Well, there. See? Communicating. However, that's all I got right now. I've written two other posts already tonight! And I find I can write and edit a post, even one that I'm being all professional with, in 45 minutes for a post that was as high as 600 words but final count was 571. Not too bad.

Wednesday, July 6, 2011

Chemistry for Sadness


I saw my psychiatric nurse practitioner today (aka psych). I told her that I am feeling better mood-wise, but I'm still anxious and I just cannot seem to break that inertia-to-active barrier. (I didn't call it that; I just came up with it. But it's a great and intelligent-sounding phrase, isn't it?)

She listened to me this time (and I felt listened to, although she did call a patient and leave a message while I was in there — there is always something that takes up part of our 10 minutes or so together). Then she made notes on her computer and kind of rummaged around and came up with a med that is currently being used as an "add-on" to help bump up an anti-depressant. It's folic acid, the thing that they give pregnant women so that their fetus will have what it needs. This version of the folic acid, however, passes through the blood-brain barrier, which is what allows it to help with depression, so said my psych. It's been used very successfully with cancer patients; I hope that means they've also used it people who are depressed but don't have cancer.

I picked up my prescriptions and asked to talk to the pharmacist because I hadn't been on this particular med before. The first thing she asked me was were my folate levels down. Well, my psych didn't ask for that to be tested, which I didn't mention to the pharmacist (but I probably should have). I told her it was being used to treat my depression; she said yes, because when your folate levels are low you can get depressed. Okay ....

I'm on this med, wondering if I need to get my folate levels tested and if I should keep taking it if my folate levels get too high. Did my psych think about that? Does she know what would happen? Now I need to call her to ask her.

I suppose this is just another of the things I should probably be tested for, but I'm putting off going to the doctor for my "well woman" exam. Why? Because the lab tests cost a lot of money, and I'm still about $1500 from reaching my deductible. That's a hell of a lot of money for me right now. Therefore, until I have money (income or winning the lottery), I'm putting off my exam, my mammogram, the dentist, and lab tests.
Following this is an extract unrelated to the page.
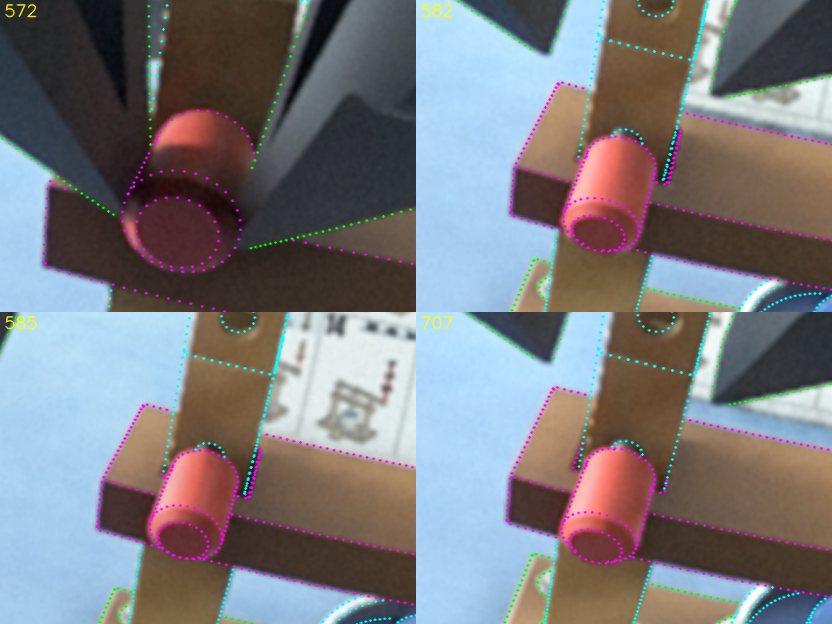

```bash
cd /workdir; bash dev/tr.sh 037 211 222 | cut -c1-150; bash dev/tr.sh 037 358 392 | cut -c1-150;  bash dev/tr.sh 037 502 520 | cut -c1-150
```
In the meantime, assuming that my psych puts my concerns to rest, I anxiously await the effects of my new med. While I now have my new visualization for getting over "speed bumps" (that inertia-to-active barrier I mentioned earlier) — a big, black classic Jeep, built for extreme off-road action, it sneers at speed bumps — I still could use some help. I hope that my new chemical, which supposedly has no known side effects but could cause an allergic reaction, which is why I took my pill when I got home rather than waiting until just before bed, provides me with that help.

I wonder if it will cure me of extreme punctuation use?